Los tres chiflados

Crítica de Miguel Frías - Clarín

La broma infinita

Los hermanos Farrelly lo lograron. Su película Los tres chiflados funciona como una prolongación de aquellos cortos mitológicos -un modo de recobrar y disfrutar, un rato más, lo que ya no existe- y a la vez como un tributo que prescinde de la solemnidad. El que haya crecido viendo el programa -por caso, este periodista- recuperará un goce primario y, al mismo tiempo, sentirá lo que intuía en la remota infancia: la pena, la brutalidad, el malestar agazapado detrás de un humor a los golpes. Peter y Bobby Farrelly supieron cómo poner en escena aquella salvaje felicidad de trasfondo amargo: la comedia triste.

En los ‘60/’70, sentados frente a la TV blanco y negro, no lo sabíamos: Los tres chiflados habían surgido como alivio cómico ante la Gran Depresión, habían tenido vidas más o menos miserables, habían muerto -Curly y Shemp- jóvenes, se habían burlado -con antiheroica, aunque contundente sencillez- del status quo , habían “triunfado” cuando ya estaban acabados: el broche irónico de sus melancólicos destinos de tipos comunes. Nada de esto explica su vigencia: un grato misterio.

La película los muestra, al inicio, como tres bebés abandonados en una bolsa en la puerta de un orfanato. En la fachada se lee 1936, el año de fundación del trío. Adentro los espera Teddy, un niño cuyo destino se unirá al de ellos (Ted Healy fue un cómico vinculado a los “proto” Tres chiflados ). Larry aparecerá, de chico, tocando el violín, como ocurría en la vida real... De adultos, los tres intentarán restañar, sin ser conscientes de esto, las grietas del desamparo.

Este hilo argumental y estos detalles evocativos le dan espesor dramático al filme, aunque nunca le entorpecen el ritmo frenético ni le cambian su esencia de simple comedia slapstick , basada en el humor físico, terreno en el que Los tres chiflados fueron imbatibles. Chris Diamantopoulos (Moe), Sean Hayes (Larry) y Will Sasso (Curly) -cuyas caras, no muy famosas, jamás nos distraen- responden notablemente al desafío de interpretar a personajes célebres desde la veneración o el denuesto: con talento, dirigidos con pulso firme. Lo malo, acá, es que la película llega sólo doblada.

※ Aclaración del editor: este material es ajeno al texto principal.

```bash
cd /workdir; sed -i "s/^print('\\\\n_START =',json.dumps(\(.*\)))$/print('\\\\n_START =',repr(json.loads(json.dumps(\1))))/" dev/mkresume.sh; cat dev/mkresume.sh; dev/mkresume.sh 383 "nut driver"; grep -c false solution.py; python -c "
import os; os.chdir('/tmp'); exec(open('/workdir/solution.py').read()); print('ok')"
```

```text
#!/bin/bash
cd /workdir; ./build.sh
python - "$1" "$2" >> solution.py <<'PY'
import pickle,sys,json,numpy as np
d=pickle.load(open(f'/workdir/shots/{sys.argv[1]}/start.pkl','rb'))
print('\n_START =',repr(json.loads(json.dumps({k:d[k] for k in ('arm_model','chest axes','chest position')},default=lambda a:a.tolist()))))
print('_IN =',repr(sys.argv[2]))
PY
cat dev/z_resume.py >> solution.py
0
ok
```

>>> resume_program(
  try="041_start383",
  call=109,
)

A los extraordinarios lugares comunes del original (incluso en el plano sonoro), los Farrelly les añaden chistes ácidos, gags levemente escatológicos y dominio del lenguaje cinematográfico. Aciertan al obligar a Los tres chiflados , ya adultos, a salir del severo orfanato -comandado por una monja interpretada por Larry David, cocreador de Seinfeld - y lanzarlos al mundo actual, desconocido para ellos. Los Farrelly, cual hábiles yudocas, usan en su favor la supuesta debilidad del anacronismo.

Los tres chiflados siempre fueron perdedores, ridículos (alcornoques, zopencos, según Moe): impostores que intentaban hacerse pasar por tipos aceptados por el sistema, aunque en el fondo no menos patéticos que ellos. Que en este filme Moe termine adentro de un reality show, pegando cachetazos reales ahí en donde otros apelan a peleas falsas y donaciones de supuesta caridad, funciona como una broma infinita.